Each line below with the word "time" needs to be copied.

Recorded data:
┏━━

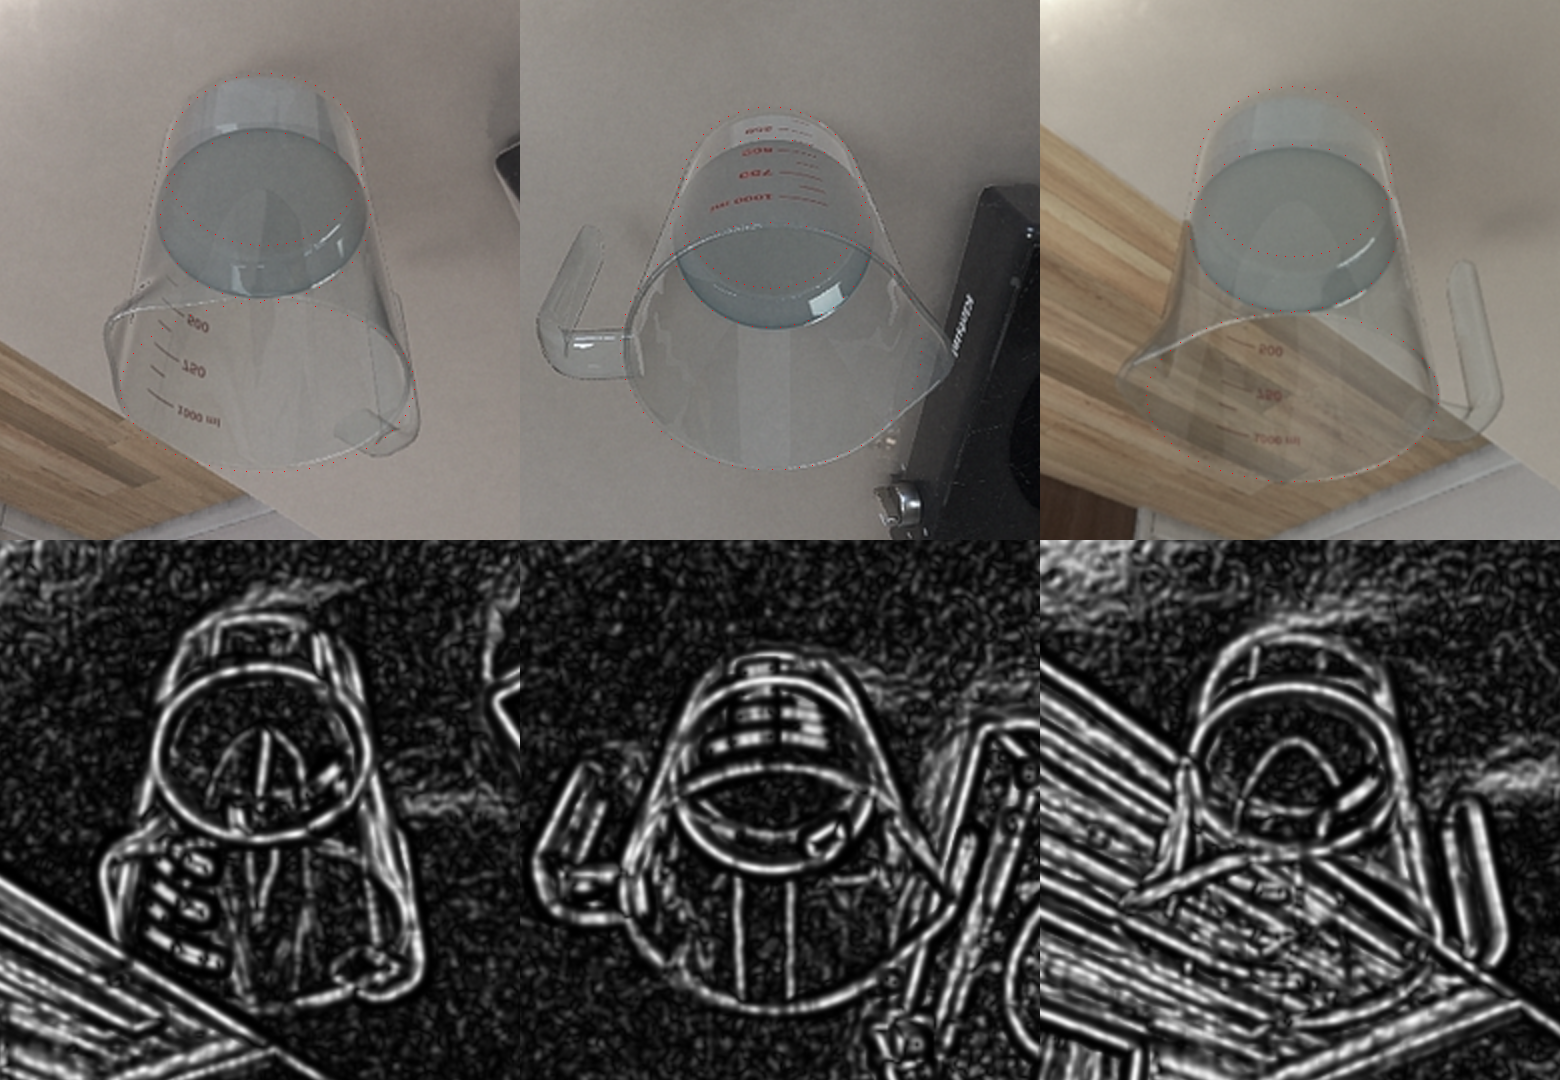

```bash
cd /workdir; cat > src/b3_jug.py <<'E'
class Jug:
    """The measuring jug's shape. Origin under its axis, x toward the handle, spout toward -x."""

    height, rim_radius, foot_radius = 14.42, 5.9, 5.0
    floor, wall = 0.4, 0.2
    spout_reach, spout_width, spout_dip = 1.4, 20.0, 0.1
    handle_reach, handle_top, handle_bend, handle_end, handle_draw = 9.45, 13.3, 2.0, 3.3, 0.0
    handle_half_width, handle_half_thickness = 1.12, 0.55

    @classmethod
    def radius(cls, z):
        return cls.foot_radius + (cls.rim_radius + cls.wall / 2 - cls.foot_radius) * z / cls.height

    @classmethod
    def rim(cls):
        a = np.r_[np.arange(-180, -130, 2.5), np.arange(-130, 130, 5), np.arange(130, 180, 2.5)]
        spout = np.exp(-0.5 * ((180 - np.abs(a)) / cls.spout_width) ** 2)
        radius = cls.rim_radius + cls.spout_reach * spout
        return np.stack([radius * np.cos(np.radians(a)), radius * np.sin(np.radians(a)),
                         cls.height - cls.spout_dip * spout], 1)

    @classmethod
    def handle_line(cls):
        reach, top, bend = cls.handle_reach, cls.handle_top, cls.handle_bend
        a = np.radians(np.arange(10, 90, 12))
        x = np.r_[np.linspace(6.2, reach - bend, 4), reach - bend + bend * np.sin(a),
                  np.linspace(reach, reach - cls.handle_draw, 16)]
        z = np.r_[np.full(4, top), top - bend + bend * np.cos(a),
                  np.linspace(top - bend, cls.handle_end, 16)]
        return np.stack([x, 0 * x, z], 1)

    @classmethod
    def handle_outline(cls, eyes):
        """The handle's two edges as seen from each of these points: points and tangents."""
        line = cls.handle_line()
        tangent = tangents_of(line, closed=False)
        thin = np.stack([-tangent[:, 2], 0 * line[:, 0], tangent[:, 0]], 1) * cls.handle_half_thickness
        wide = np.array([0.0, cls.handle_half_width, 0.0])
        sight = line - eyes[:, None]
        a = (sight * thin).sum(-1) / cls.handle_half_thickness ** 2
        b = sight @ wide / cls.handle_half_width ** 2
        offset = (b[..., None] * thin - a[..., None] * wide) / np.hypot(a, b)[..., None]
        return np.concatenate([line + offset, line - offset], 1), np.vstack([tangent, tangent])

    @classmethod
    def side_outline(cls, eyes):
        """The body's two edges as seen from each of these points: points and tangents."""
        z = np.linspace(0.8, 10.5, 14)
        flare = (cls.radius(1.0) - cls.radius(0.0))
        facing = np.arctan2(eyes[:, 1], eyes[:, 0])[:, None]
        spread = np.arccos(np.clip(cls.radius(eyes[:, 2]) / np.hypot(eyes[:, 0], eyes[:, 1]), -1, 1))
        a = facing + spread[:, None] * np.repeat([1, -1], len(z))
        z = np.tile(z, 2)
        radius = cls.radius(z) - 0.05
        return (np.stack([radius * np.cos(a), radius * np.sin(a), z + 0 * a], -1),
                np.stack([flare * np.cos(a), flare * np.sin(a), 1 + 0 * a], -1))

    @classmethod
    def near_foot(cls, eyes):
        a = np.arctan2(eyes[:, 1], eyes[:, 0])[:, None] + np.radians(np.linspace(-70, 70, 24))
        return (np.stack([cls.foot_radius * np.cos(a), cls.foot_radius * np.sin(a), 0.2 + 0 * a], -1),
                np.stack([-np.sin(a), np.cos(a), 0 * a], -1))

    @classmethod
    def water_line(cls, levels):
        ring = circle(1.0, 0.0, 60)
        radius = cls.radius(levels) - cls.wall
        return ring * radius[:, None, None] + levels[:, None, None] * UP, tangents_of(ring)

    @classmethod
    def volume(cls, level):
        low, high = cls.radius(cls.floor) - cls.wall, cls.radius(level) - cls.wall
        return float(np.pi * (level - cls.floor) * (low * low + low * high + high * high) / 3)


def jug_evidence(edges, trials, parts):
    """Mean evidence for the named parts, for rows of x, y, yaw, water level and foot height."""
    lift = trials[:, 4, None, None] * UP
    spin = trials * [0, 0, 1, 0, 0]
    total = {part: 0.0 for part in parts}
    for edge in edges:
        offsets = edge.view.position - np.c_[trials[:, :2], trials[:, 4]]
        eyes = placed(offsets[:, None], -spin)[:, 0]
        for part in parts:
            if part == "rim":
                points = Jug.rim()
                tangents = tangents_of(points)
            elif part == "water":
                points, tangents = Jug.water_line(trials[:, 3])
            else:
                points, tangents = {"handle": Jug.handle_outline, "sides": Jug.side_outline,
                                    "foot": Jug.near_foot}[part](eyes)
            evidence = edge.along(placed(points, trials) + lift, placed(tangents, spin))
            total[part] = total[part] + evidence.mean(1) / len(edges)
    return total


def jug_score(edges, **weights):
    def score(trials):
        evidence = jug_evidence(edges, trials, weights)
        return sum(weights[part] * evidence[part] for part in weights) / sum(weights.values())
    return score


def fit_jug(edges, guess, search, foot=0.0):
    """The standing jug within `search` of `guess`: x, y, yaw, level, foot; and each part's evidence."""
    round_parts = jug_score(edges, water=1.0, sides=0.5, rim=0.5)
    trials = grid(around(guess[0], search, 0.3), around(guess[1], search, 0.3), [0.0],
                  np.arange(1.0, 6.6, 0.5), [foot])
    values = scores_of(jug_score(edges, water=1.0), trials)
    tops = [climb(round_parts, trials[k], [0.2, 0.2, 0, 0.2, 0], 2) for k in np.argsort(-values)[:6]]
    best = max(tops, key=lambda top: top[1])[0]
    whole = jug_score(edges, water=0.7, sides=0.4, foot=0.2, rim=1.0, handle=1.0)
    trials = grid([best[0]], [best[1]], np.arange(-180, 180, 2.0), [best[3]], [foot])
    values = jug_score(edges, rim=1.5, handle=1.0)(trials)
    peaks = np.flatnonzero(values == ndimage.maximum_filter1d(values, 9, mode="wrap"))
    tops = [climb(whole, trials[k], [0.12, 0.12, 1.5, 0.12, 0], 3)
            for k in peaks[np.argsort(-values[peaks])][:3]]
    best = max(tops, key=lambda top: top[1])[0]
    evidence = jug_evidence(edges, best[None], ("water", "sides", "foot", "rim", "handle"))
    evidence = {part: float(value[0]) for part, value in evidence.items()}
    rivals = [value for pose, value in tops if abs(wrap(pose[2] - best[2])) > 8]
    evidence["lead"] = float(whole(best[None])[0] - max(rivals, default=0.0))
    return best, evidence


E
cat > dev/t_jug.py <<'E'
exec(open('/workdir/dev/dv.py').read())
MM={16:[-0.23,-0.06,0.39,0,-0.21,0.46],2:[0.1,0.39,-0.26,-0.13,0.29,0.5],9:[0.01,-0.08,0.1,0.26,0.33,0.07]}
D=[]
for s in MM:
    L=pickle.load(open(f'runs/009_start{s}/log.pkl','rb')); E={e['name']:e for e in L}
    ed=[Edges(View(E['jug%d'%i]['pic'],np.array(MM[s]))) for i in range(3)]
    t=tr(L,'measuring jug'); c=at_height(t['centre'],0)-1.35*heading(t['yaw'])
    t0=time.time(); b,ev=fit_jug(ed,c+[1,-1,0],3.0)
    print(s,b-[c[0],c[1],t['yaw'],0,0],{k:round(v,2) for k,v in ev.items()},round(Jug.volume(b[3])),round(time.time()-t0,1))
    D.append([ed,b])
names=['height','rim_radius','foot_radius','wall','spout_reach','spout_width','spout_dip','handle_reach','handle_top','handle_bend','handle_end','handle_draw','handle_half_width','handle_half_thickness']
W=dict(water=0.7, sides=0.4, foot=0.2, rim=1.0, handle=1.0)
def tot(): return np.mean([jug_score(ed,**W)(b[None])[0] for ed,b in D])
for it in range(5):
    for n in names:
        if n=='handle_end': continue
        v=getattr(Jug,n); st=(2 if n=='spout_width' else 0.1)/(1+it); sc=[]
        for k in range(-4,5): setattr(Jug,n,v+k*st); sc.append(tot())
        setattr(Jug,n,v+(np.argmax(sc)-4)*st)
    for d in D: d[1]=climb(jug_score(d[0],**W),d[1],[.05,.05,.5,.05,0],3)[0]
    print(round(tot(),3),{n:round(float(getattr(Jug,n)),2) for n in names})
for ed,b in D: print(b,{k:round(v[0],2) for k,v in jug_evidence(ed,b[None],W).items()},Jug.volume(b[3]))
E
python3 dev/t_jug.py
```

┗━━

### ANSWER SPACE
    t0=time.time(); b,ev=fit_jug(ed,c+[1,-1,0],3.0)
    print(s,b-[c[0],c[1],t['yaw'],0,0],{k:round(v,2) for k,v in ev.items()},round(Jug.volume(b[3])),round(time.time()-t0,1))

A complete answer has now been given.